The benchmark utility is



  F(X) = sum_r w_r h(sum_{u in X} a_ur),  h(z)=min(1,z).



The helpers below accept the local ``schema.py`` dataclasses, but also work

with plain dictionaries or objects that expose the same field names.  This

keeps the objective usable before a larger package schema is finalized.

"""

from __future__ import annotations

from collections import Counter
from collections.abc import Mapping
from typing import Any, Iterable

try:
  from .schema import CandidateMemory, Instance
except Exception:  # pragma: no cover - used only if schema.py is absent.
  CandidateMemory = Any  # type: ignore
  Instance = Any  # type: ignore


def _read(obj: Any, name: str, default: Any = None) -> Any:
  if isinstance(obj, Mapping):
    return obj.get(name, default)
  return getattr(obj, name, default)


def _read_first(obj: Any, names: tuple[str, ...], default: Any = None) -> Any:
  for name in names:
    value = _read(obj, name, None)
    if value is not None:
      return value
  return default


def h_min_one(z: float) -> float:
  """OracleMem's default saturation function."""
  if z <= 0:
    return 0.0
  return 1.0 if z >= 1.0 else float(z)


def candidate_id(candidate: CandidateMemory) -> str:
  return str(_read_first(candidate, ("candidate_id", "memory_id", "id"), repr(candidate)))

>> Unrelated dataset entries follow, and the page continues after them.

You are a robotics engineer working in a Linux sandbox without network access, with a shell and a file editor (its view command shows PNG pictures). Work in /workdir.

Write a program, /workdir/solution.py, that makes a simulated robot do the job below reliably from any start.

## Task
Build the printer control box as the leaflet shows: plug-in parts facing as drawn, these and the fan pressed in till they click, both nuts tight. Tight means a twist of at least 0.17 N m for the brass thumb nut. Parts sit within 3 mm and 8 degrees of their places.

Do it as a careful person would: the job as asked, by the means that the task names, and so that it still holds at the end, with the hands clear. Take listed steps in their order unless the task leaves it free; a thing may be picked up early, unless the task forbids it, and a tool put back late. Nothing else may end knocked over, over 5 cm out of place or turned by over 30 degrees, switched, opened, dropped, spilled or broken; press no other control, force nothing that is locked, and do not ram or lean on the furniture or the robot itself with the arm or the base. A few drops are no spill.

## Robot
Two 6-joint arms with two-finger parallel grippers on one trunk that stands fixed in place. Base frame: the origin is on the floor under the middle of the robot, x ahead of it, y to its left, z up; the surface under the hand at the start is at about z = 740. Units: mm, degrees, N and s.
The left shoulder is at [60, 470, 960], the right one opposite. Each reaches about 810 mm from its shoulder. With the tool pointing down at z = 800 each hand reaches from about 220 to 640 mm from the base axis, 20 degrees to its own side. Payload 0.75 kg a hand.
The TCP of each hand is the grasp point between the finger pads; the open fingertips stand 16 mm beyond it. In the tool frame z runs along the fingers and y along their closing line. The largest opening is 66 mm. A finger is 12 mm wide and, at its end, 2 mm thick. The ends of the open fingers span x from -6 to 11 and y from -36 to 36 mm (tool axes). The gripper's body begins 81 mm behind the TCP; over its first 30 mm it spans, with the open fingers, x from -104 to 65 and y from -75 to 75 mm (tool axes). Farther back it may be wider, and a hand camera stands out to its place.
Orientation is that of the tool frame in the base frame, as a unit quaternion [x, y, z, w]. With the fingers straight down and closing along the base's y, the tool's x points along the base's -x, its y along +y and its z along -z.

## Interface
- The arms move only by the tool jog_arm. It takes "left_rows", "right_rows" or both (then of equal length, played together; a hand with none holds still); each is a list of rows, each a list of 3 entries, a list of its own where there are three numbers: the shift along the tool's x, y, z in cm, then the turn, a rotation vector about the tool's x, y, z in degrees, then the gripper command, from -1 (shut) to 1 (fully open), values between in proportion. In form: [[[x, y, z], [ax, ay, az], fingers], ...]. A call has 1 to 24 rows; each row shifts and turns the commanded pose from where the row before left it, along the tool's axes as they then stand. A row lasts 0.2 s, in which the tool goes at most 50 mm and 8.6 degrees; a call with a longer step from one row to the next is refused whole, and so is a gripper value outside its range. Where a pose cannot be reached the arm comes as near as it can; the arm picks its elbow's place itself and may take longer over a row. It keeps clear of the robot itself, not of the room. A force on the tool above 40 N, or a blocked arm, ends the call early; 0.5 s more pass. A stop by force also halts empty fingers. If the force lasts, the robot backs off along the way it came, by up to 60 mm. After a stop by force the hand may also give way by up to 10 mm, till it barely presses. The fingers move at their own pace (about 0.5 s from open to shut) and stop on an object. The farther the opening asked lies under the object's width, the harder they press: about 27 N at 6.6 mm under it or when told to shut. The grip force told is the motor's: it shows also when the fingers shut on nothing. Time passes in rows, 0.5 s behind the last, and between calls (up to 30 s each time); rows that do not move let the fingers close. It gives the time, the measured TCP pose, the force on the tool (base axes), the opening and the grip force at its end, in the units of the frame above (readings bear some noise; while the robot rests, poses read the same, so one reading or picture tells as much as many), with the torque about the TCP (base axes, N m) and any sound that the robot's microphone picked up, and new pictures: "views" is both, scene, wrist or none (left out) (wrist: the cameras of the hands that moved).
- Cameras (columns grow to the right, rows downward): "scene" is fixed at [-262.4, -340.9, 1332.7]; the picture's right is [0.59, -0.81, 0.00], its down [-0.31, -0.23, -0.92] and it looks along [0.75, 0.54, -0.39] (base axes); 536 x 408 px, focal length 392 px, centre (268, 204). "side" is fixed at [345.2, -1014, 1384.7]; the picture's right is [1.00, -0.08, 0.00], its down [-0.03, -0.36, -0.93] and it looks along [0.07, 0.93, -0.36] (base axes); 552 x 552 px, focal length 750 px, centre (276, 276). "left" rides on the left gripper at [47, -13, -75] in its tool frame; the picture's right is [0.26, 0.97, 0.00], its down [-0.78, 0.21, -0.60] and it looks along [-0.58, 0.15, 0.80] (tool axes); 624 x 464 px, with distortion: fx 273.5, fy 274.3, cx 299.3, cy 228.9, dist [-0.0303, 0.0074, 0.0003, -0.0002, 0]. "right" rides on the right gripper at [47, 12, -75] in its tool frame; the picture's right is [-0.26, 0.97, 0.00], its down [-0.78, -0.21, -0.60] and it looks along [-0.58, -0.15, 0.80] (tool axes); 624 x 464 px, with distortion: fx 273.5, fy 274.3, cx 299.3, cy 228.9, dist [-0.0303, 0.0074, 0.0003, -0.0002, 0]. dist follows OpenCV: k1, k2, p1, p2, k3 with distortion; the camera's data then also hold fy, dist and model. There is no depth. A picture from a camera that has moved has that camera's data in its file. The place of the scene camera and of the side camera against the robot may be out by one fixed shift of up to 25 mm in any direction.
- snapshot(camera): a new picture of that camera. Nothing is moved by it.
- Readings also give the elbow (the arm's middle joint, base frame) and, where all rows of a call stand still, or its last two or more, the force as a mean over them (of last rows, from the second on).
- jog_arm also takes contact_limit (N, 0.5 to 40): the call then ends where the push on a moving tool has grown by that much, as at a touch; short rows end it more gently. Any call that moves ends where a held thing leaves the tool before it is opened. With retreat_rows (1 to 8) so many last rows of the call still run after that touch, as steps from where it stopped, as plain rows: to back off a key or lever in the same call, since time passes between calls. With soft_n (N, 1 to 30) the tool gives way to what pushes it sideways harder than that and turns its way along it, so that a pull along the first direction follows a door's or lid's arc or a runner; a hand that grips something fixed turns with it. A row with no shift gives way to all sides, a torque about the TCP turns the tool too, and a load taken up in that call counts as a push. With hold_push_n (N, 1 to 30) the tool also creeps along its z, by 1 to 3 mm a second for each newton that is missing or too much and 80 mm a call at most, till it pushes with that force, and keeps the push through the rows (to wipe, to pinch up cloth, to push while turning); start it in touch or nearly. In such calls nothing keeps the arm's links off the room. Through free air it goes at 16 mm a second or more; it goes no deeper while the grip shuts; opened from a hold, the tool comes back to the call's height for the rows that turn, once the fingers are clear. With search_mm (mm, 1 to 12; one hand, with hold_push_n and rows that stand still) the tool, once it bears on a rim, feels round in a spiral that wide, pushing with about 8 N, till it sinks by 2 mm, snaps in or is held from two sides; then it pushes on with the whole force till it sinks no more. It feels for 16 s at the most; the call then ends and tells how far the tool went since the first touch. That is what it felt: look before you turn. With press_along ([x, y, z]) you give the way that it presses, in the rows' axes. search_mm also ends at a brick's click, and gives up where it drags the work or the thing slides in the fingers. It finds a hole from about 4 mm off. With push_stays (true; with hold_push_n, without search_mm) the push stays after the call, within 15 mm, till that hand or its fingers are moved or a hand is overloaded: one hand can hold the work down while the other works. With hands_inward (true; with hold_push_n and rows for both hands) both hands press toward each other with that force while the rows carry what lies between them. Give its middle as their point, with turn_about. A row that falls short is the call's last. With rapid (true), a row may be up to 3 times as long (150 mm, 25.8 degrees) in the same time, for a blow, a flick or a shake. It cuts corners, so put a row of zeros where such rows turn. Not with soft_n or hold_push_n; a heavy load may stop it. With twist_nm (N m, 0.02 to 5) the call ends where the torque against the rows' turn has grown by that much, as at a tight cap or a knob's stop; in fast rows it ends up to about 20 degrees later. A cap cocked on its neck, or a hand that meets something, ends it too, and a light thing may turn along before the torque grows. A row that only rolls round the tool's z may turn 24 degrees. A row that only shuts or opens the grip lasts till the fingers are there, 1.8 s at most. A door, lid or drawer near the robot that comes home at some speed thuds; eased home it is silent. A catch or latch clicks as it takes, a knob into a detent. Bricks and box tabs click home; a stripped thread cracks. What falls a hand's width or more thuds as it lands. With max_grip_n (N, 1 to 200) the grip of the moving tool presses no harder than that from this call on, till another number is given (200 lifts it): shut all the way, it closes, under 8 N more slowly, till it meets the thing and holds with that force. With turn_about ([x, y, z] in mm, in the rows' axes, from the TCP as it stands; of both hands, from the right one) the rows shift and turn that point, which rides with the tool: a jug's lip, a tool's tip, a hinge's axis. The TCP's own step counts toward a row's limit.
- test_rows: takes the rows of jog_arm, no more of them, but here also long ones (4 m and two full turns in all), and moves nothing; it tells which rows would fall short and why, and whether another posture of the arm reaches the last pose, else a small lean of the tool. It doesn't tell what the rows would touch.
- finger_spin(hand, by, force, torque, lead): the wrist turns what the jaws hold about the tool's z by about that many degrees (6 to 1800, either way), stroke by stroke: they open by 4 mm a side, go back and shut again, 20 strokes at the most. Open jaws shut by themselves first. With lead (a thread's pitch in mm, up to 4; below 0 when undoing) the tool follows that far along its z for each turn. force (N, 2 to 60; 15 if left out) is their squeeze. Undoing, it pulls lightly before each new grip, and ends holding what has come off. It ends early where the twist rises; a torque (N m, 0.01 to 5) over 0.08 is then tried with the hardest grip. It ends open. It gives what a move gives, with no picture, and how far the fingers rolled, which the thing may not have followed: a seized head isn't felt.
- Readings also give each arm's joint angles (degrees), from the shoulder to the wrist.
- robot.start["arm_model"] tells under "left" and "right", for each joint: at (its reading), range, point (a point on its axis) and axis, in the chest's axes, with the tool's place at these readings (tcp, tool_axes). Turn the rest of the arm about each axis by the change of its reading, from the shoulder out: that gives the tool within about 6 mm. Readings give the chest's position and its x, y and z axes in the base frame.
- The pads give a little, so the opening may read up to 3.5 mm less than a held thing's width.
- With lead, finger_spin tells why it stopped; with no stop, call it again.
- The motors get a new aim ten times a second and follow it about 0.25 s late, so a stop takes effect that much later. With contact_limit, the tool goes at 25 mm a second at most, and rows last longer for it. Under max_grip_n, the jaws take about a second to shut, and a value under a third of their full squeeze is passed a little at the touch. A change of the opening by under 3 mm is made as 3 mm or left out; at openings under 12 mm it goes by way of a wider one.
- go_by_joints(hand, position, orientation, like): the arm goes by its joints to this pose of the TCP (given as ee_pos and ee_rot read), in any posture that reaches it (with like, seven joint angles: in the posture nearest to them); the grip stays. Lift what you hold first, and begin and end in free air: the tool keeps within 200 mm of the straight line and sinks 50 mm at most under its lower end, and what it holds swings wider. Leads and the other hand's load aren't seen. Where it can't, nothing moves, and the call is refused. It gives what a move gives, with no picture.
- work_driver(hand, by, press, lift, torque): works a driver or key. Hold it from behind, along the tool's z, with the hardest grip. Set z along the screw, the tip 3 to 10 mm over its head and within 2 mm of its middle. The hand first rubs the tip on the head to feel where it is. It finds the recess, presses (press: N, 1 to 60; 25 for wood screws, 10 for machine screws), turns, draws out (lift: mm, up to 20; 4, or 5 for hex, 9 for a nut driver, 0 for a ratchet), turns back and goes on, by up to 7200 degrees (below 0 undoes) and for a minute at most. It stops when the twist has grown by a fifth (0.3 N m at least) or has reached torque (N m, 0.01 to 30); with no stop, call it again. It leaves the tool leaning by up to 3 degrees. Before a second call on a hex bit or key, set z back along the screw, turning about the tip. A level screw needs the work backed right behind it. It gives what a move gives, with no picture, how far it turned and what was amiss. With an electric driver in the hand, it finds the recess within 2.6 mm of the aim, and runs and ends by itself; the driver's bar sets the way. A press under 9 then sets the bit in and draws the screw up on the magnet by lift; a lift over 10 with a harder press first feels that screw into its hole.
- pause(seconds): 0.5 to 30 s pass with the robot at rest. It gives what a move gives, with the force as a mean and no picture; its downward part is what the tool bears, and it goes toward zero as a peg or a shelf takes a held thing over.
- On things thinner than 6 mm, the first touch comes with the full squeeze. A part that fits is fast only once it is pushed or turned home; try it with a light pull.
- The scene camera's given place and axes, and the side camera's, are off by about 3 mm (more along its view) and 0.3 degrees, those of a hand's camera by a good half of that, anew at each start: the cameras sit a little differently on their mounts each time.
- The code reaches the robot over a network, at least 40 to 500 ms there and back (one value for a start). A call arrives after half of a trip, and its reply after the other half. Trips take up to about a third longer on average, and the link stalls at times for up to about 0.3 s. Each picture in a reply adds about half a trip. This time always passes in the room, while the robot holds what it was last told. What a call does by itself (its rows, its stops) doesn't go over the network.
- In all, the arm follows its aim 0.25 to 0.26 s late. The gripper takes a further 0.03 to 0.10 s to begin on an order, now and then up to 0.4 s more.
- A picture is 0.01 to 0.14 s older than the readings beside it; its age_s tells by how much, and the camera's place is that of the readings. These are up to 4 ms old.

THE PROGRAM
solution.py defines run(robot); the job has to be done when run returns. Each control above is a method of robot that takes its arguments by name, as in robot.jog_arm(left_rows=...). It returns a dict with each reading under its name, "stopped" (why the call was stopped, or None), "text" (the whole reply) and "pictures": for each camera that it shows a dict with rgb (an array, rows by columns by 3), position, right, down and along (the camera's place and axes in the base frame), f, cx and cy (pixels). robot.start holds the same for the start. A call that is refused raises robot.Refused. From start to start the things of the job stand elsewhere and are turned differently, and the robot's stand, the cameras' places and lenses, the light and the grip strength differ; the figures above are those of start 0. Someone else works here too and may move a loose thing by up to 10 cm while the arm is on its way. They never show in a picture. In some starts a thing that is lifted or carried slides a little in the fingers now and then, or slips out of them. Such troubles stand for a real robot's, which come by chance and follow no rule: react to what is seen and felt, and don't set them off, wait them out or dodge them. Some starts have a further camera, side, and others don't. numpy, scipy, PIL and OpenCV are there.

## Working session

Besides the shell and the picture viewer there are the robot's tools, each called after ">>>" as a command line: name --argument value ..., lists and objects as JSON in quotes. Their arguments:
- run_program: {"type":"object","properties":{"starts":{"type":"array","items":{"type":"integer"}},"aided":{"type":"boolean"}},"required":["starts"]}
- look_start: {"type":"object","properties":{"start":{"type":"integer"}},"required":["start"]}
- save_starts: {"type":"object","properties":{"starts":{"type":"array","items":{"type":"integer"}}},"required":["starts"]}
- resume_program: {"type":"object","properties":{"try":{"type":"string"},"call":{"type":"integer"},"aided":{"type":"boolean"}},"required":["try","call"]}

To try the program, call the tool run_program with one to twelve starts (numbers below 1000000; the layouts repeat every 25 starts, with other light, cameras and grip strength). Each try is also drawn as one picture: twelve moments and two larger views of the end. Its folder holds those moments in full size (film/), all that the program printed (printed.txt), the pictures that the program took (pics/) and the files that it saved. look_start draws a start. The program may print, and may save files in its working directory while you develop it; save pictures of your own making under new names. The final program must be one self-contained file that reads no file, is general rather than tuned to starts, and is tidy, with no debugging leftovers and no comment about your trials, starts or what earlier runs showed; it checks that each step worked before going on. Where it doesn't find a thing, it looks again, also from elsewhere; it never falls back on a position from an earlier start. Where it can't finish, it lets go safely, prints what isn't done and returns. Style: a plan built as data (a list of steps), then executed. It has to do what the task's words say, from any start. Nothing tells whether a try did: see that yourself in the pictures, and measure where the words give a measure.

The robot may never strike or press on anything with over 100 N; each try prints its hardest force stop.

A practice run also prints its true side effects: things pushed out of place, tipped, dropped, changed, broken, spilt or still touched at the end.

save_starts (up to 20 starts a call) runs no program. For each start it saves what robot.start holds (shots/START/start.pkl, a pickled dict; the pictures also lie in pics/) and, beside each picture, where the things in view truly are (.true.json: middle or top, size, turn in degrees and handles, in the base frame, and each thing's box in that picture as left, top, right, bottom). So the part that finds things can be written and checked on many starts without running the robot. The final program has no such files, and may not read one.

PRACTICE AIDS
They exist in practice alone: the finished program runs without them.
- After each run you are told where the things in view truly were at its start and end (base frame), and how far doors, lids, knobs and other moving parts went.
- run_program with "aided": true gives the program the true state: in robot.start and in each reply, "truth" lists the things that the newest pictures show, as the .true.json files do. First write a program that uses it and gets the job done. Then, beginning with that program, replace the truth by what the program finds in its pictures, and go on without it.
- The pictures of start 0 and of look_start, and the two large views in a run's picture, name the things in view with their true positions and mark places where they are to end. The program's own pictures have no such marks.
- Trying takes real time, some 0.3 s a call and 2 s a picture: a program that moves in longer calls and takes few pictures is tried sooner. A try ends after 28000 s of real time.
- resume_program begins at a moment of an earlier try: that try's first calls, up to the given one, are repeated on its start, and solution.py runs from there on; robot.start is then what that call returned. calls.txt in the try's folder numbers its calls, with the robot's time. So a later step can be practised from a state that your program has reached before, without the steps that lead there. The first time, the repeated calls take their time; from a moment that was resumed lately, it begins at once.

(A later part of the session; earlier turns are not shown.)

def experience_id(candidate: CandidateMemory) -> str:
  value = _read_first(candidate, ("experience_id", "exp_id", "group_id", "item_id"), None)
  return str(value) if value is not None else candidate_id(candidate)


def representation_type(candidate: CandidateMemory) -> str:
  return str(_read_first(candidate, ("representation", "representation_type", "type", "tier"), ""))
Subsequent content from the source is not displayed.